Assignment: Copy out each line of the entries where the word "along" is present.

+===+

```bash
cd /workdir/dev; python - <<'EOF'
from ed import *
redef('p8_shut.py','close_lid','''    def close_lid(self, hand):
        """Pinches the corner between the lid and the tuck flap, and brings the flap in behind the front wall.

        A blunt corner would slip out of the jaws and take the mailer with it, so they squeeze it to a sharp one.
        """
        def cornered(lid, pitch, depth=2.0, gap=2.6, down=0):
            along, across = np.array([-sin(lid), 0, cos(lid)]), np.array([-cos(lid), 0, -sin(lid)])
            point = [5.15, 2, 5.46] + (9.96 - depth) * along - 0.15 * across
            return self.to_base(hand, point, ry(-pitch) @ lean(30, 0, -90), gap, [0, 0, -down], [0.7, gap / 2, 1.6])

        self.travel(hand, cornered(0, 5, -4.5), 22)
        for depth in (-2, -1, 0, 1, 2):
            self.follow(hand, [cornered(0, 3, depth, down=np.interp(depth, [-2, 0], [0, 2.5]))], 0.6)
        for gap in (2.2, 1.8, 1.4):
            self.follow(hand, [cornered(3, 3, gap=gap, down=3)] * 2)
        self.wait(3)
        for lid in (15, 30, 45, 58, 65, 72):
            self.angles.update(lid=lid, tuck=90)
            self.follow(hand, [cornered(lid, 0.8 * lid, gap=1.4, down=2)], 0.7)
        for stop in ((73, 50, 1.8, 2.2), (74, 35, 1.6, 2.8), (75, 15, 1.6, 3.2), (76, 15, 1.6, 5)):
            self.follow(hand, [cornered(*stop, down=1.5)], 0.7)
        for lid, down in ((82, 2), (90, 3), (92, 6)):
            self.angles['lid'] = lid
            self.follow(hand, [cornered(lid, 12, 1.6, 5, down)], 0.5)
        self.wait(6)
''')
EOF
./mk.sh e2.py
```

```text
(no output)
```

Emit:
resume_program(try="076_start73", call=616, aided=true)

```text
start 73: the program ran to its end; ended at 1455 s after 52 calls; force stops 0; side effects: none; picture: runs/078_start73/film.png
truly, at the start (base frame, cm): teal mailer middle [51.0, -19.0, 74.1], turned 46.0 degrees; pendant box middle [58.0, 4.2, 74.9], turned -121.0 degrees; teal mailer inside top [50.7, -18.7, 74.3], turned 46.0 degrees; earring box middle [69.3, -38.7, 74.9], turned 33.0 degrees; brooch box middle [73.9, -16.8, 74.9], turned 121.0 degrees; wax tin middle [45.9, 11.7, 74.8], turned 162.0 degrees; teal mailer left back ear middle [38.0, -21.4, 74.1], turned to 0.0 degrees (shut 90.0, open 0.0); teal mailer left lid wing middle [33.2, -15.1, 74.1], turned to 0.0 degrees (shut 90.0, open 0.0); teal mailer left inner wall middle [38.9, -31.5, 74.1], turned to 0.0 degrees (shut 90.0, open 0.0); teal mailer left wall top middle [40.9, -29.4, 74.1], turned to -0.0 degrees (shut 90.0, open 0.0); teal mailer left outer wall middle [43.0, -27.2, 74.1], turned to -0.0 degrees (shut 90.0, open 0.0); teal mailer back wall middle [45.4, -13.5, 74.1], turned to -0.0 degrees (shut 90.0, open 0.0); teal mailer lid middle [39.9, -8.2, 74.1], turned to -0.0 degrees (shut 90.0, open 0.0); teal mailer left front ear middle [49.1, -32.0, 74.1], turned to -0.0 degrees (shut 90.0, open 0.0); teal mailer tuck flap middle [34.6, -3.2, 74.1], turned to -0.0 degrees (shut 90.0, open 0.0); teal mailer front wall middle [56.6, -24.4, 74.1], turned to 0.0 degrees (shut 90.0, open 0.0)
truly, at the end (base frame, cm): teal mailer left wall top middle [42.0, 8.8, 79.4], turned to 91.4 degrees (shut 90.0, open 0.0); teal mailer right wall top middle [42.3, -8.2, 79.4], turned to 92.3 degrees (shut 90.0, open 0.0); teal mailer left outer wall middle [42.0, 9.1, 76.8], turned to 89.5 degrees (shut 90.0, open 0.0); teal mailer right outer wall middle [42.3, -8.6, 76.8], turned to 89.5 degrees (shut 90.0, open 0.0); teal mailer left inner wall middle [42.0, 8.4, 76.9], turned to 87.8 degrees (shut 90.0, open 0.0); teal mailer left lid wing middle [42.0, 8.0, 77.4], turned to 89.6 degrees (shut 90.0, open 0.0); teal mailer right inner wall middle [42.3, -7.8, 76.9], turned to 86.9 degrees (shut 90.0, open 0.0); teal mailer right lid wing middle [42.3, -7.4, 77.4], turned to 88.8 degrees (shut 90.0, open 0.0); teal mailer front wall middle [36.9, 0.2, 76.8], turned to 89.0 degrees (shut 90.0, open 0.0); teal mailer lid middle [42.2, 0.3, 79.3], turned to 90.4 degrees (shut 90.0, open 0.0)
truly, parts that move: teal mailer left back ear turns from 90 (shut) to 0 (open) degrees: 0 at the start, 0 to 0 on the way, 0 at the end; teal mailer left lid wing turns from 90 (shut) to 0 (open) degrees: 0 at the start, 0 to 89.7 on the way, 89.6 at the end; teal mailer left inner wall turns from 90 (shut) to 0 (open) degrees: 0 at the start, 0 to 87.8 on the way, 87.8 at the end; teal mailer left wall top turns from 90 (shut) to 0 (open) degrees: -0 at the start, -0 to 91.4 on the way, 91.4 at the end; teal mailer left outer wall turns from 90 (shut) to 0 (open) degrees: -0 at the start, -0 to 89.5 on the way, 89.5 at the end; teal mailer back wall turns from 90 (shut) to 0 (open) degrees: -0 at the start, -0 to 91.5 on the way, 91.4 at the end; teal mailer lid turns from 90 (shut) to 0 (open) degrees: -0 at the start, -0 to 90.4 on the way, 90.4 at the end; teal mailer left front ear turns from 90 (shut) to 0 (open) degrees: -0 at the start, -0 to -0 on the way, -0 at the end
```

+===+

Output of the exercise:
            along, across = np.array([-sin(lid), 0, cos(lid)]), np.array([-cos(lid), 0, -sin(lid)])
            point = [5.15, 2, 5.46] + (9.96 - depth) * along - 0.15 * across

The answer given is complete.